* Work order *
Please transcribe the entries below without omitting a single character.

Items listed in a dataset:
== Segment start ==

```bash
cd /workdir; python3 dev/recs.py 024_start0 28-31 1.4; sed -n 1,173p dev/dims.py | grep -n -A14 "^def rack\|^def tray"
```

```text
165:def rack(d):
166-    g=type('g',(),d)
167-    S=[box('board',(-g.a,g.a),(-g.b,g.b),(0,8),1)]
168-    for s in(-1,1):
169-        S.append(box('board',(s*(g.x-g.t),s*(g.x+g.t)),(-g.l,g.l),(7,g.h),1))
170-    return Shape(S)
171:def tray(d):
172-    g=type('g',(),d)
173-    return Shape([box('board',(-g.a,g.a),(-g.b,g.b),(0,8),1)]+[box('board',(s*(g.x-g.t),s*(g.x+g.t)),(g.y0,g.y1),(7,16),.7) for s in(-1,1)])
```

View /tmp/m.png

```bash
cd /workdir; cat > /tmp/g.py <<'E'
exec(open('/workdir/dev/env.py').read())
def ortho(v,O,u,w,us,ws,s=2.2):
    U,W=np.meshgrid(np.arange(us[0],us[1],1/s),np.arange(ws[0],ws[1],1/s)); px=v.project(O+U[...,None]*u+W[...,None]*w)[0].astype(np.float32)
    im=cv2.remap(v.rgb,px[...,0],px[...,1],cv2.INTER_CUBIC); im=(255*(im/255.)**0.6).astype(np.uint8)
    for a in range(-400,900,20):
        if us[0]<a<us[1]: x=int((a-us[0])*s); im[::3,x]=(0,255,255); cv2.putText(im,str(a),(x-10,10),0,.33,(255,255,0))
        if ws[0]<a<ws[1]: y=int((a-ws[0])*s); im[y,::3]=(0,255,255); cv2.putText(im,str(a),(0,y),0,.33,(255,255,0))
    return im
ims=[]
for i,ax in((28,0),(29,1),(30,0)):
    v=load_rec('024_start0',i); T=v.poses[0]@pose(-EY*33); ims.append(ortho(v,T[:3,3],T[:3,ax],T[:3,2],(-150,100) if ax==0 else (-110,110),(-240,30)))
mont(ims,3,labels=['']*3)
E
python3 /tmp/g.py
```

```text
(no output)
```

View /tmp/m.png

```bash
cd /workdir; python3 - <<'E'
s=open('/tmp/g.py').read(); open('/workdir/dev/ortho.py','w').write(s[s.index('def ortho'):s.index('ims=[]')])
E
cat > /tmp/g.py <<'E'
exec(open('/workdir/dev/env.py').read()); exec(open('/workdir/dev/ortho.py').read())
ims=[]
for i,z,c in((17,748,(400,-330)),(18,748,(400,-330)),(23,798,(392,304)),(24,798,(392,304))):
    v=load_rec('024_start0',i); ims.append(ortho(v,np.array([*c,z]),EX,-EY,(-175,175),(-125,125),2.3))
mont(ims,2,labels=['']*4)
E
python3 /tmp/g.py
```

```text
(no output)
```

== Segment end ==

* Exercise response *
```bash
cd /workdir; python3 dev/recs.py 024_start0 28-31 1.4; sed -n 1,173p dev/dims.py | grep -n -A14 "^def rack\|^def tray"
```

```text
165:def rack(d):
166-    g=type('g',(),d)
167-    S=[box('board',(-g.a,g.a),(-g.b,g.b),(0,8),1)]
168-    for s in(-1,1):
169-        S.append(box('board',(s*(g.x-g.t),s*(g.x+g.t)),(-g.l,g.l),(7,g.h),1))
170-    return Shape(S)
171:def tray(d):
172-    g=type('g',(),d)
173-    return Shape([box('board',(-g.a,g.a),(-g.b,g.b),(0,8),1)]+[box('board',(s*(g.x-g.t),s*(g.x+g.t)),(g.y0,g.y1),(7,16),.7) for s in(-1,1)])
```

View /tmp/m.png

```bash
cd /workdir; cat > /tmp/g.py <<'E'
exec(open('/workdir/dev/env.py').read())
def ortho(v,O,u,w,us,ws,s=2.2):
    U,W=np.meshgrid(np.arange(us[0],us[1],1/s),np.arange(ws[0],ws[1],1/s)); px=v.project(O+U[...,None]*u+W[...,None]*w)[0].astype(np.float32)
    im=cv2.remap(v.rgb,px[...,0],px[...,1],cv2.INTER_CUBIC); im=(255*(im/255.)**0.6).astype(np.uint8)
    for a in range(-400,900,20):
        if us[0]<a<us[1]: x=int((a-us[0])*s); im[::3,x]=(0,255,255); cv2.putText(im,str(a),(x-10,10),0,.33,(255,255,0))
        if ws[0]<a<ws[1]: y=int((a-ws[0])*s); im[y,::3]=(0,255,255); cv2.putText(im,str(a),(0,y),0,.33,(255,255,0))
    return im
ims=[]
for i,ax in((28,0),(29,1),(30,0)):
    v=load_rec('024_start0',i); T=v.poses[0]@pose(-EY*33); ims.append(ortho(v,T[:3,3],T[:3,ax],T[:3,2],(-150,100) if ax==0 else (-110,110),(-240,30)))
mont(ims,3,labels=['']*3)
E
python3 /tmp/g.py
```

```text
(no output)
```

View /tmp/m.png

```bash
cd /workdir; python3 - <<'E'
s=open('/tmp/g.py').read(); open('/workdir/dev/ortho.py','w').write(s[s.index('def ortho'):s.index('ims=[]')])
E
cat > /tmp/g.py <<'E'
exec(open('/workdir/dev/env.py').read()); exec(open('/workdir/dev/ortho.py').read())
ims=[]
for i,z,c in((17,748,(400,-330)),(18,748,(400,-330)),(23,798,(392,304)),(24,798,(392,304))):
    v=load_rec('024_start0',i); ims.append(ortho(v,np.array([*c,z]),EX,-EY,(-175,175),(-125,125),2.3))
mont(ims,2,labels=['']*4)
E
python3 /tmp/g.py
```

```text
(no output)
```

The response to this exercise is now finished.